E: Let’s talk about the documentary project.

C: The YK Doc Project is a couple of different things and there is a bit of an academic spin to it: looking at the importance of technology and how that can be applied to documentary film. We have an opportunity to use new media at the research and development stage.

Previously it (making a documentary) was always an issue of capacity: One filmmaker, or a group, limited by time and resources, responsible for collecting data and curating it. Technology gives us the opportunity to create documentaries using the web platform to gather and present data. Where there was one documentarian, now you can have an infinite number, whether they live in Yellowknife or not.

A lot of popular television shows have a vast fan base. I was interested in how fan culture organizes around a media franchise. In this case, we can have fans focused on a community, using the same principles applied to civic engagement projects.

In the YK Doc Project, it’s a simple platform where an internet user can take video, upload it to the website as their contribution to telling the story of Yellowknife.

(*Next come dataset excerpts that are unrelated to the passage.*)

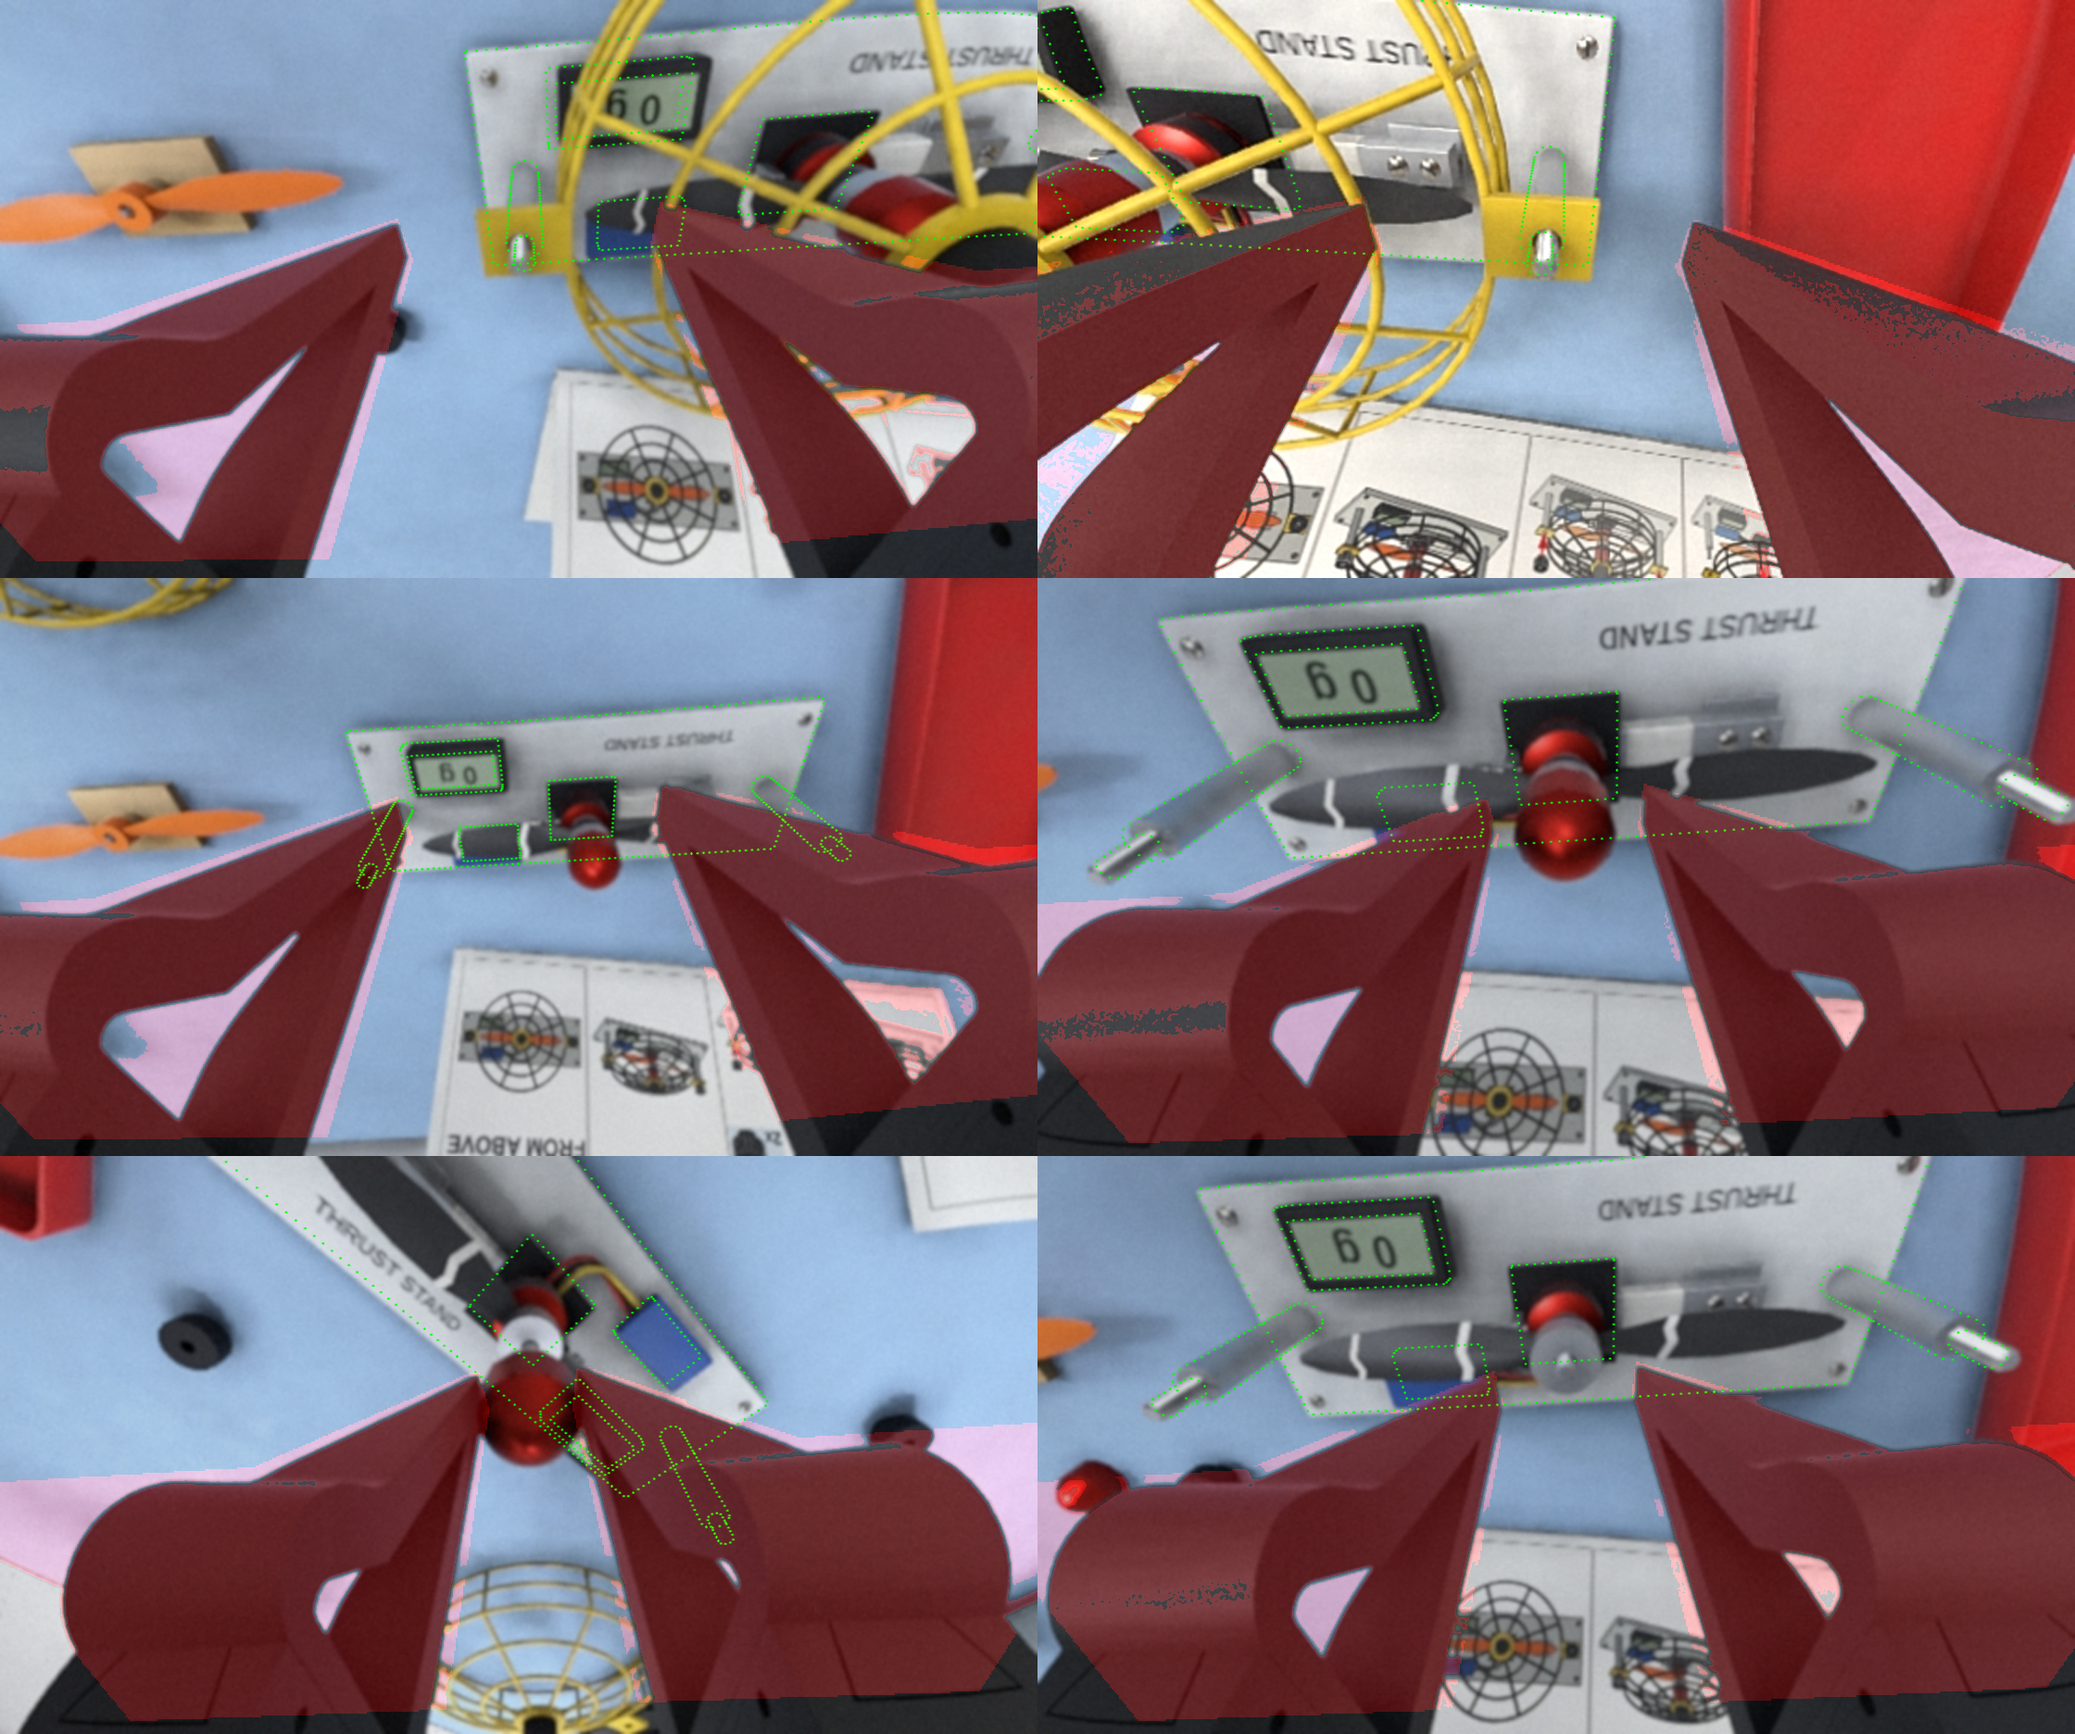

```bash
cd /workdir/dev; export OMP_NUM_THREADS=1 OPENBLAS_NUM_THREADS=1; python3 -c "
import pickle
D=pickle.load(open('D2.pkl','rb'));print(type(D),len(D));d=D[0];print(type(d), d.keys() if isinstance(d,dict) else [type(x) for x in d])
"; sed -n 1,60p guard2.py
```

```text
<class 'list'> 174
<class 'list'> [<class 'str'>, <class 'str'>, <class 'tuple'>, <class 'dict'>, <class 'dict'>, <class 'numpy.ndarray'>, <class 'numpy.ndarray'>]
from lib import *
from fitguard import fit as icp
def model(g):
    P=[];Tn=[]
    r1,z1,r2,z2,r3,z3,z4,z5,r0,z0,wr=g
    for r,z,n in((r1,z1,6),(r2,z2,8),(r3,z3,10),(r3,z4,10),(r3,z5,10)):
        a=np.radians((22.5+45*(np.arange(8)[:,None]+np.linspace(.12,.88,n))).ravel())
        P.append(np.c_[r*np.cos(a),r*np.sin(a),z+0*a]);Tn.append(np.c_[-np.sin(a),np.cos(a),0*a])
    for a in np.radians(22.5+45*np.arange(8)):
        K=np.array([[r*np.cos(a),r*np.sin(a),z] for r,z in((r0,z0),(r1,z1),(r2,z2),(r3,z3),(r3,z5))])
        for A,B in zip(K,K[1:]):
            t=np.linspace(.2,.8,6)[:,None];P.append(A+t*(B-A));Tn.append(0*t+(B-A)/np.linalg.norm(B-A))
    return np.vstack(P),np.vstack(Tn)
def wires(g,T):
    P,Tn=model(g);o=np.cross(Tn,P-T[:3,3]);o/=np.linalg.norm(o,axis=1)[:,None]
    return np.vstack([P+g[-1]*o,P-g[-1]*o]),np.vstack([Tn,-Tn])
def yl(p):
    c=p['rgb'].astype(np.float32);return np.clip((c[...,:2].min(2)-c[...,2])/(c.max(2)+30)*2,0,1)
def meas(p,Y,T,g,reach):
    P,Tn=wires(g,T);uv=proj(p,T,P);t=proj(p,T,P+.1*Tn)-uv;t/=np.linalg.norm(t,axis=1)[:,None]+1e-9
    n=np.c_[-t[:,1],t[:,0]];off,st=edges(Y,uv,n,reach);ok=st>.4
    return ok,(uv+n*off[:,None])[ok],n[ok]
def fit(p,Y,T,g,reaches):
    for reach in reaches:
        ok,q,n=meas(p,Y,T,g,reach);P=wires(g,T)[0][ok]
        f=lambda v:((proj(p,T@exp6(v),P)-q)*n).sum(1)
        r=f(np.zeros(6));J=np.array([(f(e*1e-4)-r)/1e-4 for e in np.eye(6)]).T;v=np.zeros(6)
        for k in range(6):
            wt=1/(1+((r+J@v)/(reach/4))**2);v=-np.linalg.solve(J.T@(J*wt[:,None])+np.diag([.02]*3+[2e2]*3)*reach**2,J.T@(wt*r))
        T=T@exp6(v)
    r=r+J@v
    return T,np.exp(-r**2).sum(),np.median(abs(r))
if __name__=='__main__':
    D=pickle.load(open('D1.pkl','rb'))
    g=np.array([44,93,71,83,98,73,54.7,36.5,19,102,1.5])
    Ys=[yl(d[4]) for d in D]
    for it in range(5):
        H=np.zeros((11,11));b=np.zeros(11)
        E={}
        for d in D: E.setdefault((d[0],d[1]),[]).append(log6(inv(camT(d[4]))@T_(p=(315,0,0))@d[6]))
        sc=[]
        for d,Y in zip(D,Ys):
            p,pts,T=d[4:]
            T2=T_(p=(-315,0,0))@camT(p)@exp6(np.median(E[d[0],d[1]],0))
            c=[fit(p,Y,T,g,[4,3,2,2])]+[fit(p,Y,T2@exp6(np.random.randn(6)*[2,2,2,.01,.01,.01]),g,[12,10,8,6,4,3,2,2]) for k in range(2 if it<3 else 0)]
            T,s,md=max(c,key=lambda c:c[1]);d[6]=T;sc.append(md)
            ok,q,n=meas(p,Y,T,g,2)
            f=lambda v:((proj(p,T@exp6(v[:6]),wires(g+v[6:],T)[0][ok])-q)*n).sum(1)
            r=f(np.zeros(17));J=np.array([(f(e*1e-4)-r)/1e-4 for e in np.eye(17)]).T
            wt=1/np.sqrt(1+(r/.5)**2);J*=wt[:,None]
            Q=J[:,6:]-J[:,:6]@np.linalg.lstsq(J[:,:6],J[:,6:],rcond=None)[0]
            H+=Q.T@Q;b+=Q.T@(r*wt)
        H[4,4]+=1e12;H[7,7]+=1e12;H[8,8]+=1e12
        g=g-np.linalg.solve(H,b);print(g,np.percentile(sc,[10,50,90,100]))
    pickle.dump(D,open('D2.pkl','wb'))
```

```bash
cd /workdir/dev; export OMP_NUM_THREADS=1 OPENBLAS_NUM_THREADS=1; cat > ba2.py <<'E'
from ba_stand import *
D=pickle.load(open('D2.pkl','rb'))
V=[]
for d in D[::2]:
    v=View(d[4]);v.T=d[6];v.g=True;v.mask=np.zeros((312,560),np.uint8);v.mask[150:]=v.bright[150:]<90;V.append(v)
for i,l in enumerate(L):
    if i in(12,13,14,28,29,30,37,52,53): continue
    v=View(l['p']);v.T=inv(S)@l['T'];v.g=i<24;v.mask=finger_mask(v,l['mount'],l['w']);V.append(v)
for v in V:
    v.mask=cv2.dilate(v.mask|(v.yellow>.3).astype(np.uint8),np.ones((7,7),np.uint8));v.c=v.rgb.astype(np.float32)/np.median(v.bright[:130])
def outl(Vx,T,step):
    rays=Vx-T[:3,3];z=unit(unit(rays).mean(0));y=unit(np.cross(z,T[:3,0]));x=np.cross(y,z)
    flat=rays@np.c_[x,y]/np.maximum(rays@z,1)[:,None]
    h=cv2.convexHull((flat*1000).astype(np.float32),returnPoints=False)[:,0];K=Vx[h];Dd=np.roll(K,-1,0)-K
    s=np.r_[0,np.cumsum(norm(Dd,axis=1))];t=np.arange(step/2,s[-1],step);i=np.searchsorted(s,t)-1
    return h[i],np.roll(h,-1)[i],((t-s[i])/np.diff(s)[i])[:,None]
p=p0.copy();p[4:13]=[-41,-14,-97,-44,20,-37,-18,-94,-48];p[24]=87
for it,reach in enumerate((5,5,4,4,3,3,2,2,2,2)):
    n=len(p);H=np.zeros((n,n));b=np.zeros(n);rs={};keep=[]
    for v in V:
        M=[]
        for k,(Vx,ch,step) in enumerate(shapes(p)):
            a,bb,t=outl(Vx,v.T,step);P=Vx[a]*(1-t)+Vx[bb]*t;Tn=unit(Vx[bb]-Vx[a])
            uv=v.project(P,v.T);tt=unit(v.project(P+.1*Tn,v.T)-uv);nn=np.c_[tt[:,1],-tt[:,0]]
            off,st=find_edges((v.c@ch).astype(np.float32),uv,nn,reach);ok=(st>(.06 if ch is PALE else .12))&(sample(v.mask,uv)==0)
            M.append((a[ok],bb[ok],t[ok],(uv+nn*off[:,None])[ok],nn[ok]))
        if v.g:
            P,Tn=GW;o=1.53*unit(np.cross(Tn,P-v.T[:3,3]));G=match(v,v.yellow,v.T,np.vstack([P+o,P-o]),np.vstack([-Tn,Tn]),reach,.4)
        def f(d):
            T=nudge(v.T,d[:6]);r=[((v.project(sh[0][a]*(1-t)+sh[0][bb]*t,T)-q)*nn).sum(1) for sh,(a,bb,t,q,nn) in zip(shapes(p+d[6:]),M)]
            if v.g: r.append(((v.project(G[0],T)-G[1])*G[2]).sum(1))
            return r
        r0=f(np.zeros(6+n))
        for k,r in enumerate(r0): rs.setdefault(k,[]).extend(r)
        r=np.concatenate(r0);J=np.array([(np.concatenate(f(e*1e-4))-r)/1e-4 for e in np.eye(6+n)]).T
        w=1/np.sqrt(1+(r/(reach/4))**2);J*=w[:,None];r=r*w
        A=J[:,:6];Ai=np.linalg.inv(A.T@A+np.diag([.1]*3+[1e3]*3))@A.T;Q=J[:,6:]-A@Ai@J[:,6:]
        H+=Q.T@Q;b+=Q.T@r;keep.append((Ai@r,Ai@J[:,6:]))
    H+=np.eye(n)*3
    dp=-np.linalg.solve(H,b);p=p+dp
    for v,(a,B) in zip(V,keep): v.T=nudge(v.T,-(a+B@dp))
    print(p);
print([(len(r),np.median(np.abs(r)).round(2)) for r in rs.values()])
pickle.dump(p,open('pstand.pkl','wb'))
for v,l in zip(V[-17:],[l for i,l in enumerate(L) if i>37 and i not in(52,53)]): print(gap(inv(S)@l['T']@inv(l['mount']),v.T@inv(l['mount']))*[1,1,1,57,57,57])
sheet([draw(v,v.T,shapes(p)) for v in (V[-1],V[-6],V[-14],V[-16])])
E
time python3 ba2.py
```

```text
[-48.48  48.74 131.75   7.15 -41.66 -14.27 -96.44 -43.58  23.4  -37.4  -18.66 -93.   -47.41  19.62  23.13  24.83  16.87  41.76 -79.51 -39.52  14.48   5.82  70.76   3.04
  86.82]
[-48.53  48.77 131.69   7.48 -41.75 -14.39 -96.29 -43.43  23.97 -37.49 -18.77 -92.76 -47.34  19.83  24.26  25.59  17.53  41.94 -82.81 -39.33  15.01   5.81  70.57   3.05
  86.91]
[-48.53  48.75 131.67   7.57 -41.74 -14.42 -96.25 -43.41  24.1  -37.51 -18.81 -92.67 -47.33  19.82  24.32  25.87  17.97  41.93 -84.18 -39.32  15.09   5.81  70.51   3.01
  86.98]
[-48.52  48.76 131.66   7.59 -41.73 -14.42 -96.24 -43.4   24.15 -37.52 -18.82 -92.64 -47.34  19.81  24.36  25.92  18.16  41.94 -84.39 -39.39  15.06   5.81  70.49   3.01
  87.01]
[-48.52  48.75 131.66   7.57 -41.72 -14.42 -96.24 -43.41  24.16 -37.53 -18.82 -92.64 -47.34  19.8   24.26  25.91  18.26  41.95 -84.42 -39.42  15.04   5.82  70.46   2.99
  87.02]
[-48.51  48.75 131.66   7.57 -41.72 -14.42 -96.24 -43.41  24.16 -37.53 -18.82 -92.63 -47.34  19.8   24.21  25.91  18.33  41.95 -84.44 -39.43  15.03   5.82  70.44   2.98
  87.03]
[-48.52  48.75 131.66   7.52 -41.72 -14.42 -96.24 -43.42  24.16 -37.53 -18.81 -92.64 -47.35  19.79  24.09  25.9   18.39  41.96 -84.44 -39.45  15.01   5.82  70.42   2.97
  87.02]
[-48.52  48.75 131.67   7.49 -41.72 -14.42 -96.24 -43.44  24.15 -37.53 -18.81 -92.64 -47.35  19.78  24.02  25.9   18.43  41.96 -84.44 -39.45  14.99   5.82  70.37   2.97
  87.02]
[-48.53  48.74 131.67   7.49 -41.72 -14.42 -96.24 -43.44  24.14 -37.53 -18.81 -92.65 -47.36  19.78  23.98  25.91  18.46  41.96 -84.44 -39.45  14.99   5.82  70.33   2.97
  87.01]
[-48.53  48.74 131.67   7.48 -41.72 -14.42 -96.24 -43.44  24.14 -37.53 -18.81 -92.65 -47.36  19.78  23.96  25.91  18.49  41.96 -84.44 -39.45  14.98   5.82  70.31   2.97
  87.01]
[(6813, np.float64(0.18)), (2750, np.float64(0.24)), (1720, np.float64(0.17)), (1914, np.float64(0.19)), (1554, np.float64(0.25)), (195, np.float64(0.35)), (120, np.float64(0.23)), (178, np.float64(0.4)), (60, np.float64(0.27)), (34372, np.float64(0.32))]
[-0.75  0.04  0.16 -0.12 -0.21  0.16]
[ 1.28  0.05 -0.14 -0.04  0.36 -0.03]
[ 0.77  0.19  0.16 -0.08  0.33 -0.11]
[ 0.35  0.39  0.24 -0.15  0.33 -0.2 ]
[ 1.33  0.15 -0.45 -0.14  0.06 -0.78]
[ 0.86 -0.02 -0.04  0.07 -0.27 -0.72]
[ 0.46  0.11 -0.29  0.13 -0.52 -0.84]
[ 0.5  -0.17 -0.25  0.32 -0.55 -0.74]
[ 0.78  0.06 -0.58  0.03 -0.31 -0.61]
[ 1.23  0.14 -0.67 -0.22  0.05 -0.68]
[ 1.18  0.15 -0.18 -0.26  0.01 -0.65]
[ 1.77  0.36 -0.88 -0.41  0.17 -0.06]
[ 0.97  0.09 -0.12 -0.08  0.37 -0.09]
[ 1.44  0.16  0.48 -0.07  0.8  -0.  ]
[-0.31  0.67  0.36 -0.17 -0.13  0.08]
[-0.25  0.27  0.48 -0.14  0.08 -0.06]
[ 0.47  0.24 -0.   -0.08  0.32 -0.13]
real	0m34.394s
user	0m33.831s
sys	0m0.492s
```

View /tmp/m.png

We’re pitching this as the fan community telling the story of Yellowknife through their own words and images. Contributors can also go on the website and see what others have posted, and comment and rate them. All that material will exist as a living, archival document of Yellowknife, as told by the Yellowknife fan community.

The idea is that the fan community will then curate a final offline document based on some of the footage that is there. Fans create and filter the material to produce a documentary.

E: Wouldn’t the end result be somewhat disjointed?

C: We need to see what happens with the content. Some will be video, some will be text. So the material becomes the starting point for a longer form documentary. Whether you’re Stephen Spielberg or my mother, you can film without worrying whether you’ve produced something amazing. You can post under an alias; we don’t care, we just want the content.

We’re hoping to work with schools and community groups to engage people in the idea that they can participate in telling the story of Yellowknife from their angle. We’re giving control of content to the fan community of Yellowknife. People have four minutes to present their stories.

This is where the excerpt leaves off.